31.7.11

Η ΟΜΟΡΦΙΑ ΔΕΝ ΕΙΝΑΙ ΠΑΡΑ Η ΑΡΧΗ ΤΟΥ ΤΡΟΜΟΥ

Michael Cunningham opens his new novel, By Nightfall, with a quote from Rainer Maria Rilke: “Beauty is nothing but the beginning of terror.” In the hands of this Pulitzer Prize-winning writer you know the terror will not be the beast in the lake or a stalker on the net. The terror will be what’s in the heart. That is the lurking menace.
By Nightfall is the story of Peter Harris, a middle-aged art dealer in Manhattan. Cunningham, who is gifted at describing the “moments in between,” introduces us to Peter in a moment typical of all New Yorkers: stuck in traffic, en route to a cocktail party uptown. The taxi is stuck. Inside, Peter and his wife, Rebecca, are stuck.
They are forty-somethings, urban empty nesters figuring out what’s next now that their college-aged daughter Bea has left for Boston (although not strictly for academic reasons, more likely to escape). Rebecca has announced that her 22-year-old brother Ethan, a k a Mizzy – the family’s extreme shorthand for “the Mistake” – is crashing at their apartment for an undisclosed amount of time.

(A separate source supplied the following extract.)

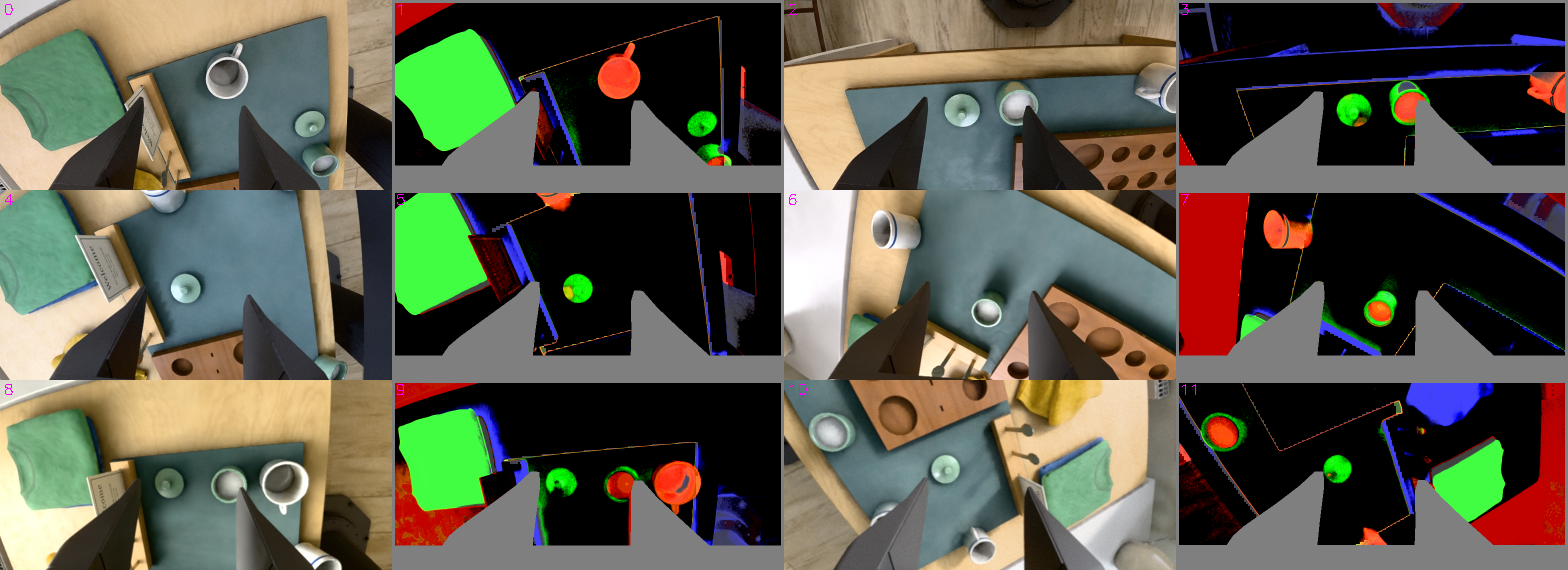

There is plenty of physical room at their downtown loft with Bea now gone. How much psychic space they have is another question. Mizzy is a nomadic hustler. A Yale drop out and a drug addict. Not the perfect formula for a houseguest. But he’s family and Peter is smitten with Rebecca’s old-line Baltimore clan. Mizzy was an afterthought, literally, a birth order caboose arriving years after his three sisters were grown. As the baby, and the Mistake, he is doted upon. He is also a dangerous charmer and unknowable. Rebecca assures Peter this go around will be different. They will be different with him. “No, really,” Rebecca tells Peter about Mizzy’s visit, “we should set some limits with him.”
As the taxi creeps past the cause of the delay – a hansom cab’s horse has been killed by a passenger car – Peter’s mind weaves back and forth through a bombardment of passing thoughts. There’s the imminent party and its pretentious hostess with her imported vodka from Moscow; the expected guests who will reiterate their usual flight paths through the various urbane disciplines of art, business and academe; there’s a Styx song from the 70s making a cameo appearance in his thoughts as his mind flits from horse to cab to party to Mizzy to Matthew, his brother, dead of AIDS, and back to the conversation with Rebecca. Like the song fragments lodged in his head, Peter too would like to sail away from the holding pattern his life is in and “set a course for the virgin sea.”
This scene outlines the interior decoration scheme of “By Nightfall.” Peter’s story will be all inclusive of his thoughts. He’s an everyman here and the reader will nod his or her head in agreement that the modern mind is a thing of wonder as it sorts and files and pulls from the database in an effort to make sense of everything to avoid thinking about anything.
The plot is the heart at work. Peter and Mizzy play out a pas de deux as Peter sorts through his resentments and expectations of Mizzy. Mizzy is alive in spite of all his ill-advised and illegal peregrinations, while Peter’s brother is not. Mizzy seems to have glided through life in some kind of E-ZPass lane with everyone picking up – or ignoring – the pieces for Mizzy. To the family, he is a needed reminder, a human madeleine, of their crazy bunch and their old creaky house, and they are quick to forget and forgive Mizzy’s hurtful struggles. Not so Peter. After he arrives home early one day to nap he ends up being a silent witness, an eavesdropper in his own bedroom, to Mizzy’s secrets. The faux walls of the loft are only visual barriers. They can’t hide everything. As Peter listens, he thinks of his daughter, on the other side of this cardboard illusion for all those years. What did that do to Bea? He learns too much about Mizzy’s life through the flimsy pressboard on this afternoon and soon the two are overly entangled, which both attracts and frightens Peter. Can he comfortably cross the borders of his family, his marriage, when tempted by Mizzy?